Golden, crispy, and utterly irresistible—halloumi saganaki is the perfect appetizer to impress your guests or indulge in a flavorful snack. This dish combines the salty richness of halloumi with the delicate crunch of a semolina crust, balanced by the sweetness of warm thyme-infused honey.

Every bite delivers a contrast of textures and flavors: crispy edges, a soft and chewy center, and bursts of tart pomegranate seeds. Inspired by the Mediterranean, this recipe brings a taste of Cyprus to your table, making it a standout addition to any mezze spread.

Whether served alongside fresh figs and peppery arugula or enjoyed on its own, halloumi saganaki is a dish that proves you can never go wrong with fried cheese. Let’s dive into this simple yet delightful recipe!

Why You’ll Love This Recipe

This Halloumi Saganaki is the perfect blend of textures, with crispy fried halloumi and a soft, chewy center. The addition of warm thyme-infused honey brings a sweet, savory contrast that pairs beautifully with the fresh pomegranate seeds.

Not only is it easy to make, but it’s also incredibly versatile. Whether served as a mezze appetizer or a standalone snack, this dish is sure to impress with its balance of rich flavors and refreshing toppings.

Ingredients Overview

  • Halloumi Cheese: A firm, semi-hard cheese that holds its shape when fried.
  • Semolina or Cornmeal: Adds a light, crispy coating to the cheese.
  • Honey & Thyme: Warm honey infused with thyme brings a touch of natural sweetness.
  • Pomegranate Seeds & Figs: These optional toppings add freshness and tartness to balance the richness.
  • Arugula: A peppery green that complements the warm cheese.

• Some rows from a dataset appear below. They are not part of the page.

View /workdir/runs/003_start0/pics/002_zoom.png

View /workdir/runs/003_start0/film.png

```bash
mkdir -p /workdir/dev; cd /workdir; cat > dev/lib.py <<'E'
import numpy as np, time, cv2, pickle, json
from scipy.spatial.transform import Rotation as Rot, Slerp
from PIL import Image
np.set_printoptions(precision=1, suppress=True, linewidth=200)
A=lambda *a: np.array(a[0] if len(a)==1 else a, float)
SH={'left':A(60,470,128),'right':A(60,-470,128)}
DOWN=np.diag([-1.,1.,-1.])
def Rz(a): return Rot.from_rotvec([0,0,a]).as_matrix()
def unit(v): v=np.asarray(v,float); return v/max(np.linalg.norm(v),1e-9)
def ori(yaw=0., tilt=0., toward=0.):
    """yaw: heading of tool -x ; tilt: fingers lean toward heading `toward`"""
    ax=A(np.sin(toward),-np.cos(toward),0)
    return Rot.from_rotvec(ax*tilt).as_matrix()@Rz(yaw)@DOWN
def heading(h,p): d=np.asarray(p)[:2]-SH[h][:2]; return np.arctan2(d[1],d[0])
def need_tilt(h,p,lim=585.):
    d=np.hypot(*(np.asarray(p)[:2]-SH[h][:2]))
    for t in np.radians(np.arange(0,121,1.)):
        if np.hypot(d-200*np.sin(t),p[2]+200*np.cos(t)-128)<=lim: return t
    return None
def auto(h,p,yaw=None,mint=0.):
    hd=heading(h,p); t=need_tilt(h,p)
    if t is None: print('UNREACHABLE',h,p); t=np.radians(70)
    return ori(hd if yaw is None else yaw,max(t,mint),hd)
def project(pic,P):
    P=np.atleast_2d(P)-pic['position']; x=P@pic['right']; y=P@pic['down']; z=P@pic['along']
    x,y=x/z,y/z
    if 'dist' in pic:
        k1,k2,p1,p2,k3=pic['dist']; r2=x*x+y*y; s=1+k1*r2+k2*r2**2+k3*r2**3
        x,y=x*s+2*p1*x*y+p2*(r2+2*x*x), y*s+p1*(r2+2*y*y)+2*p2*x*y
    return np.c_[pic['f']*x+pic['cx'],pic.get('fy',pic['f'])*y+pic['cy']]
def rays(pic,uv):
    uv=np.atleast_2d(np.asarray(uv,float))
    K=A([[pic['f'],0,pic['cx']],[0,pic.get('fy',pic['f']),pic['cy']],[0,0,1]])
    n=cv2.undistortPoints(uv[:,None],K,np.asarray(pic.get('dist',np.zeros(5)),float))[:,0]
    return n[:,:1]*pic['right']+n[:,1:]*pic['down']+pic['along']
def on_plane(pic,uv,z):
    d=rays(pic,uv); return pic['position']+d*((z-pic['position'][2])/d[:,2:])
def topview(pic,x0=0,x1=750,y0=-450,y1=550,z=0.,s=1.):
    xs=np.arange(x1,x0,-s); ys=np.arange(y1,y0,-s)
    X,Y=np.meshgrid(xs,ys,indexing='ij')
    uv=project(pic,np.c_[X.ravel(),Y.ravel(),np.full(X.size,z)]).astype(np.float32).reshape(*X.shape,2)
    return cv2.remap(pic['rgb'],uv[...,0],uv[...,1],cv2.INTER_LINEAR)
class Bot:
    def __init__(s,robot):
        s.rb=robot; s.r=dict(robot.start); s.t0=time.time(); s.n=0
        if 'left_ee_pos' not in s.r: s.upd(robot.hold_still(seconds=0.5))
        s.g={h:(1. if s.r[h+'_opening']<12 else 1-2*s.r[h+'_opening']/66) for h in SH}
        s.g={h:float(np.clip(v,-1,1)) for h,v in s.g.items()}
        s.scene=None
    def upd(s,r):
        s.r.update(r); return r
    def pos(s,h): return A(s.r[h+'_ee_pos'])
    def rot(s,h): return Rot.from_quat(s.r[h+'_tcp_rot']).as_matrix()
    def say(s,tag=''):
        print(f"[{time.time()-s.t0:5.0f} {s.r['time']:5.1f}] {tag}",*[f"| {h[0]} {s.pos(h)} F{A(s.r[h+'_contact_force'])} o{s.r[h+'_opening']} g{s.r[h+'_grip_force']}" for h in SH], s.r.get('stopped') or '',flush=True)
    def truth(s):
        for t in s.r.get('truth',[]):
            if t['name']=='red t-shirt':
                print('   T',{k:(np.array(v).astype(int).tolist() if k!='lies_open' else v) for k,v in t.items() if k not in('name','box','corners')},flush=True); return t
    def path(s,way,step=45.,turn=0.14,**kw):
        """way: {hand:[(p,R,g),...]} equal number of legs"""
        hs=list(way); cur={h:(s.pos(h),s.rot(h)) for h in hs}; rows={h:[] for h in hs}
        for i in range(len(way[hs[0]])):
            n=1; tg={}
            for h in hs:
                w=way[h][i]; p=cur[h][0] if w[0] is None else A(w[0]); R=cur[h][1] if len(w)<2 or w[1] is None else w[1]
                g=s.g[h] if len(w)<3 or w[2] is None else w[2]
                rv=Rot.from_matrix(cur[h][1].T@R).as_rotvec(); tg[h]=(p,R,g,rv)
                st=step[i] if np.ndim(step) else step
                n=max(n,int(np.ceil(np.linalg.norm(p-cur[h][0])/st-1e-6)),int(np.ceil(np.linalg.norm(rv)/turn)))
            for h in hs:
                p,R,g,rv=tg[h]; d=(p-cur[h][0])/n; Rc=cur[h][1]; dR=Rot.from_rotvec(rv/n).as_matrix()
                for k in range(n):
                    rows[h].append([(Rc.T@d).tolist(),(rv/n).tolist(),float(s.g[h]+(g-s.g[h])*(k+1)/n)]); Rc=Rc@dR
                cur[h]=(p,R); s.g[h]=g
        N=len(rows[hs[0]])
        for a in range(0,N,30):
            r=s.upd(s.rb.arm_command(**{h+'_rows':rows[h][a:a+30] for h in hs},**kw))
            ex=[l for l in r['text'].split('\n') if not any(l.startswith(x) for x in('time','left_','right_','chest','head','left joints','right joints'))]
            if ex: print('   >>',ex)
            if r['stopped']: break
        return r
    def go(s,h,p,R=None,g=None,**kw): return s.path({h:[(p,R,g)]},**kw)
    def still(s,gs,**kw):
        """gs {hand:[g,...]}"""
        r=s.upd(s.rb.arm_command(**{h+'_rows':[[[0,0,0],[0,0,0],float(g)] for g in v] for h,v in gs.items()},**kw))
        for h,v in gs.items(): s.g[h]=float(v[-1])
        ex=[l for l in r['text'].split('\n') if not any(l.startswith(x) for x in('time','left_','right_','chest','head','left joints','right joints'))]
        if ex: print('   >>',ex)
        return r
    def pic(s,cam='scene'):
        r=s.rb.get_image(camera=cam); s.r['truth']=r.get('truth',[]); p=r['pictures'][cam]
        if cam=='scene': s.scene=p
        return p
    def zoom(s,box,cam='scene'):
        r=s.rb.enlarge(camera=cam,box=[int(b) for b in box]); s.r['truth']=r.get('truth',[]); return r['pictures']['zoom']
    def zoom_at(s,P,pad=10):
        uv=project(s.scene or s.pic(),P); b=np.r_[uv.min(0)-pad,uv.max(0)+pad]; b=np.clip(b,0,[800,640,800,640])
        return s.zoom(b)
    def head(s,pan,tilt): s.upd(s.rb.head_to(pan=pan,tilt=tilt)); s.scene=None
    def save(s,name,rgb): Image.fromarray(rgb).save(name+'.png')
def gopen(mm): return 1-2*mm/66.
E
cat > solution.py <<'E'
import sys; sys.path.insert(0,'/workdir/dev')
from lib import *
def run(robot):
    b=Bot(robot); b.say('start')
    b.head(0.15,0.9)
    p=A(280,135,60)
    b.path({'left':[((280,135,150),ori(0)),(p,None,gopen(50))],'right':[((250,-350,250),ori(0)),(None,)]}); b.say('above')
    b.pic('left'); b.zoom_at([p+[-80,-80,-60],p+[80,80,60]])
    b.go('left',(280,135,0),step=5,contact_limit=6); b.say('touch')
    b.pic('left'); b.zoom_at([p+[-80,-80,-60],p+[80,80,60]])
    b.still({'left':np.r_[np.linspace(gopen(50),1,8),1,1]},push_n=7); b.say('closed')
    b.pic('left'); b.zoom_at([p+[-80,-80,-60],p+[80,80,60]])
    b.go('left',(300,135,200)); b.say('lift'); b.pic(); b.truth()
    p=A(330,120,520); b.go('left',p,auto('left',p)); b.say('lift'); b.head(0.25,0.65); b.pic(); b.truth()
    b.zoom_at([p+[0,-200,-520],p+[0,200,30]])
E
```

How to Make Halloumi Saganaki

Step 1: Prepare the Halloumi

Slice the halloumi into thick, even rectangles to ensure a crispy texture while keeping the inside soft. Avoid cutting too thin, as the cheese may break during frying. Set the slices aside on a plate, ready for coating. Properly cut pieces help achieve the perfect golden crust.

Step 2: Coat the Cheese

Crack the egg into a small bowl and whisk it until smooth, ensuring an even coating. Spread the semolina or cornmeal on a plate for dredging. Dip each halloumi slice into the egg, then roll it in the semolina until fully covered. This coating adds a crunchy texture when fried.

Step 3: Fry the Halloumi

Heat the sunflower oil in a large nonstick pan over medium-high heat until shimmering. Carefully place the coated halloumi slices into the pan, ensuring they don’t overlap. Fry for 2-3 minutes per side until crisp and golden brown. Transfer to a paper towel-lined plate to absorb excess oil.

Step 4: Warm the Honey

In a small saucepan over low heat, combine the honey and finely chopped thyme leaves. Stir occasionally and let it warm for about 1-2 minutes until fragrant. The honey should become smooth and easy to drizzle. This step enhances the dish with a sweet, herbal note.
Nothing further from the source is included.